L'acqua utilizzata negli studi dentistici e negli ambulatori medici merita un'attenzione particolare: viene a contatto diretto con cavi orali, ferite chirurgiche, dispositivi medici e operatori sanitari. Nel riunito odontoiatrico, in particolare, la combinazione di tubazioni di piccolo diametro, ristagni e nebulizzazione genera un rischio biologico significativo, con potenziale esposizione del paziente a Legionella, Pseudomonas aeruginosa e altri patogeni opportunisti. Il D.Lgs. 81/2008 sulla sicurezza dei luoghi di lavoro, il D.Lgs. 18/2023 sulla qualità dell'acqua destinata al consumo umano e le indicazioni dell'Istituto Superiore di Sanità sull'odontoiatria definiscono il quadro entro cui il titolare dello studio è chiamato a monitorare la qualità dell'acqua.

Perché l'acqua è critica negli studi sanitari

Il riunito odontoiatrico rappresenta uno dei punti più sensibili dal punto di vista microbiologico.

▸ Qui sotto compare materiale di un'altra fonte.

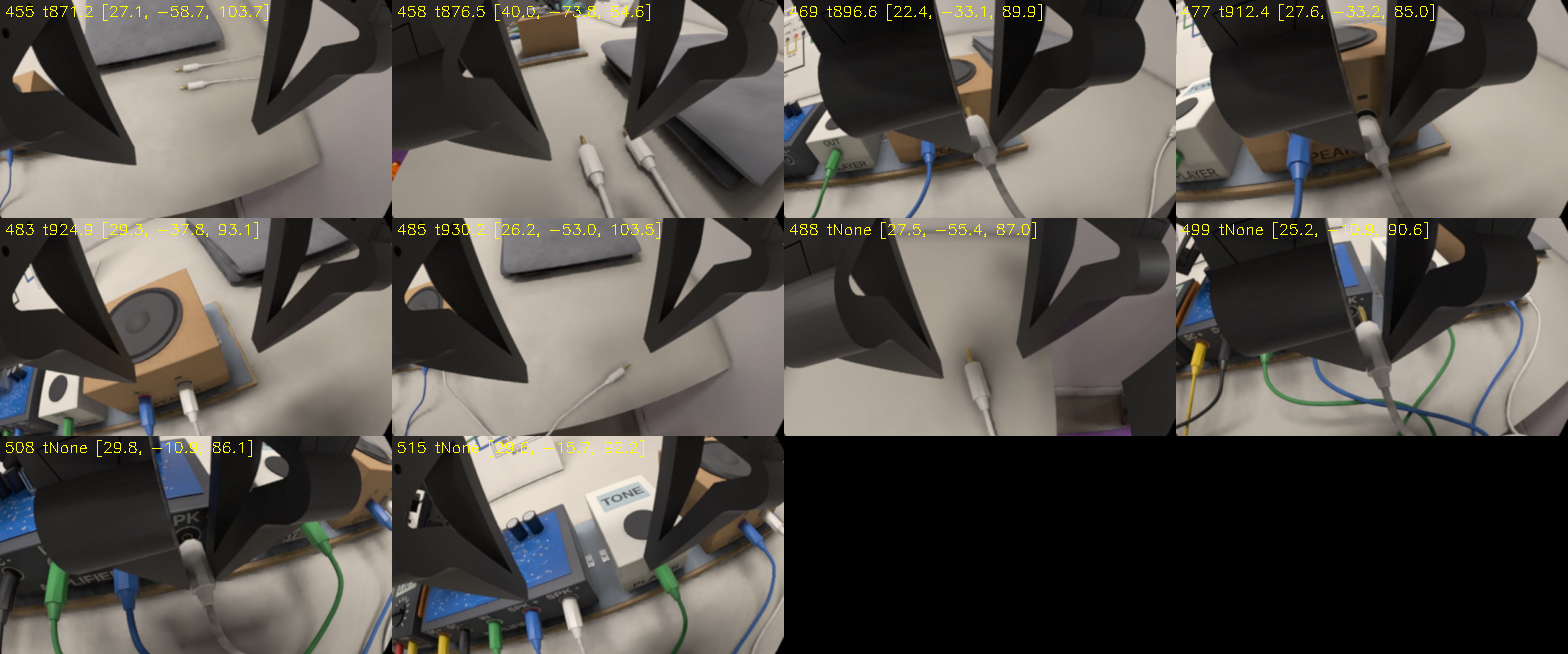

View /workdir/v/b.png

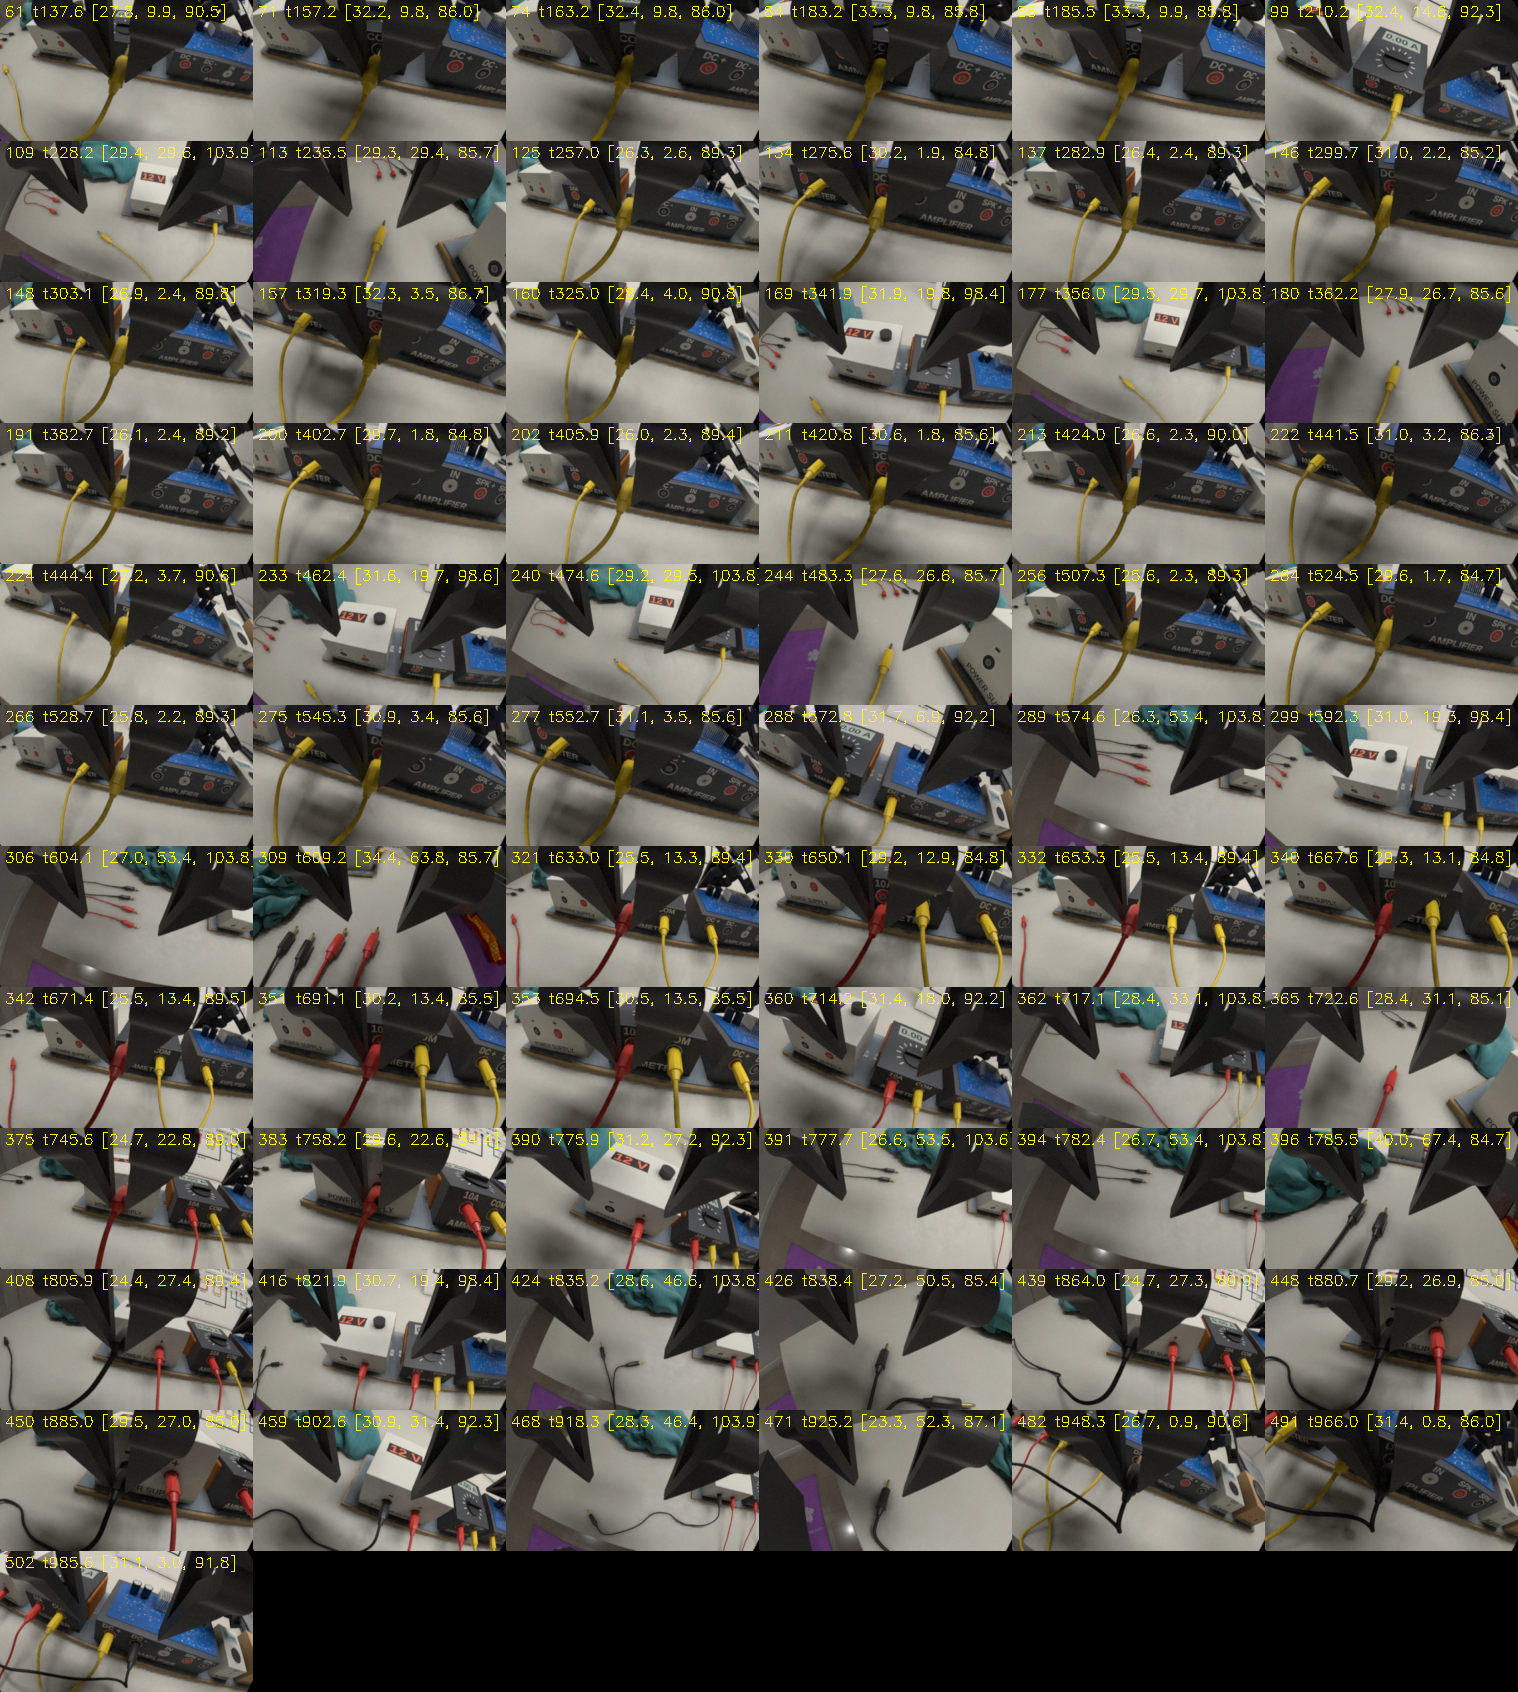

Le sue tubazioni hanno diametri ridotti, sono percorse da flussi intermittenti, alternano fasi di utilizzo a lunghi periodi di stagnazione e generano aerosol durante le procedure cliniche. Tutto ciò favorisce la formazione di biofilm e la moltiplicazione di batteri opportunisti come Legionella pneumophila, Pseudomonas aeruginosa, Mycobacterium spp. e amebe a vita libera. L'esposizione del paziente avviene per aerosolizzazione e per contatto diretto con la mucosa orale.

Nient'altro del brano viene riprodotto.